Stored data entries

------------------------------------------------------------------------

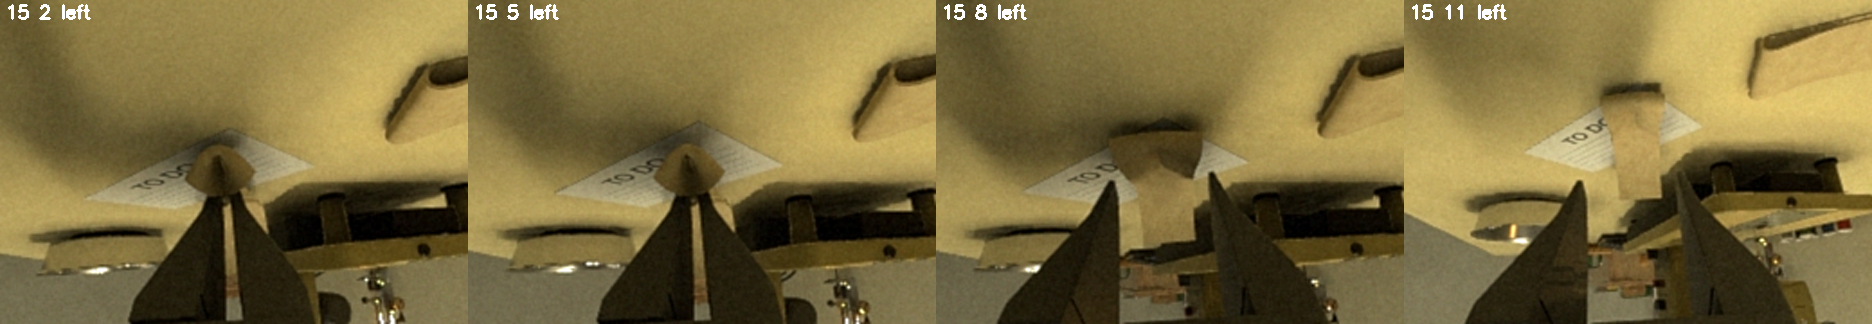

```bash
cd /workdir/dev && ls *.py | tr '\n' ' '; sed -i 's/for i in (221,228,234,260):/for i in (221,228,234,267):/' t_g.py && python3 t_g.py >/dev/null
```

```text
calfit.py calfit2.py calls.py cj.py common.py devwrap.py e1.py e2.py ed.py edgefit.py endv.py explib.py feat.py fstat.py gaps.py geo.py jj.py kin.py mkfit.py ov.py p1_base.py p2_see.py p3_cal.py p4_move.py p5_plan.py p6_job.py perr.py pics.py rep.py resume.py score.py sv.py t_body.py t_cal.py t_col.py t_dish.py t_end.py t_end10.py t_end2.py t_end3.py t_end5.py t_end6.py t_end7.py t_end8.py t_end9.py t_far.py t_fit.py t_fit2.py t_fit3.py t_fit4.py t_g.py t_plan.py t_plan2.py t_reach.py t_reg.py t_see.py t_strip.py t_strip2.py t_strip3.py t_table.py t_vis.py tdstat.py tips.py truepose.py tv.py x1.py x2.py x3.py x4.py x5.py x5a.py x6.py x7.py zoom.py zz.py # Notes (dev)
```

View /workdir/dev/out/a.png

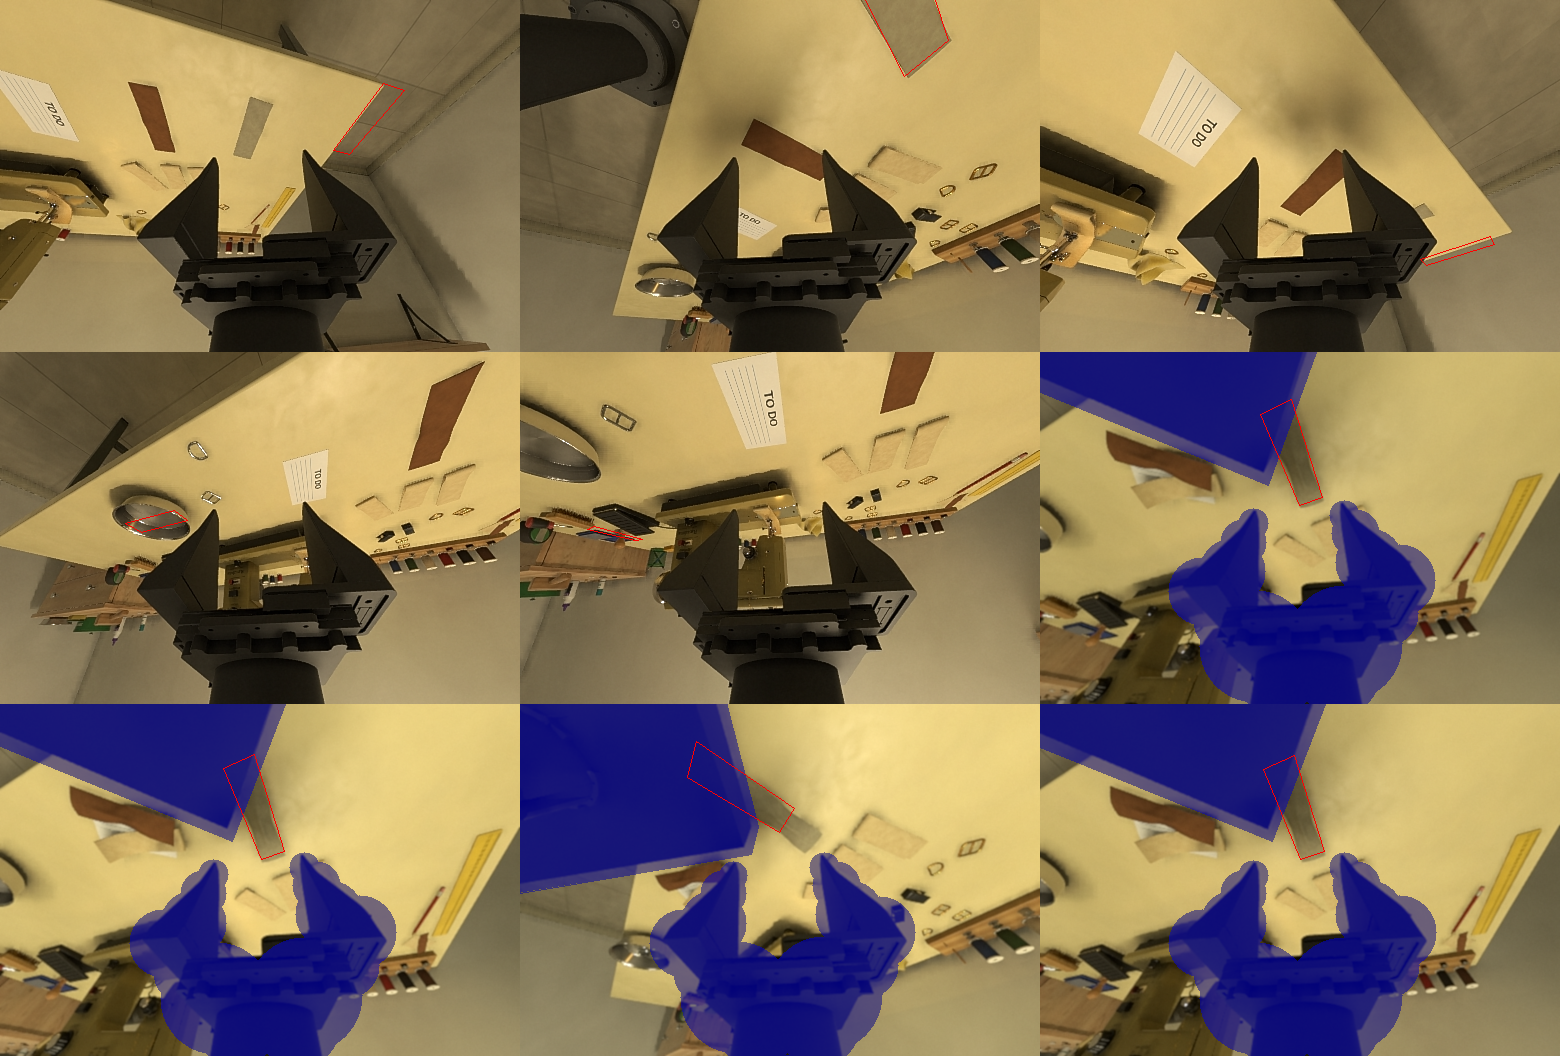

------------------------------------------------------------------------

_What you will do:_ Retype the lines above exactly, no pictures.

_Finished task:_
```bash
cd /workdir/dev && ls *.py | tr '\n' ' '; sed -i 's/for i in (221,228,234,260):/for i in (221,228,234,267):/' t_g.py && python3 t_g.py >/dev/null
```

```text
calfit.py calfit2.py calls.py cj.py common.py devwrap.py e1.py e2.py ed.py edgefit.py endv.py explib.py feat.py fstat.py gaps.py geo.py jj.py kin.py mkfit.py ov.py p1_base.py p2_see.py p3_cal.py p4_move.py p5_plan.py p6_job.py perr.py pics.py rep.py resume.py score.py sv.py t_body.py t_cal.py t_col.py t_dish.py t_end.py t_end10.py t_end2.py t_end3.py t_end5.py t_end6.py t_end7.py t_end8.py t_end9.py t_far.py t_fit.py t_fit2.py t_fit3.py t_fit4.py t_g.py t_plan.py t_plan2.py t_reach.py t_reg.py t_see.py t_strip.py t_strip2.py t_strip3.py t_table.py t_vis.py tdstat.py tips.py truepose.py tv.py x1.py x2.py x3.py x4.py x5.py x5a.py x6.py x7.py zoom.py zz.py # Notes (dev)
```

View /workdir/dev/out/a.png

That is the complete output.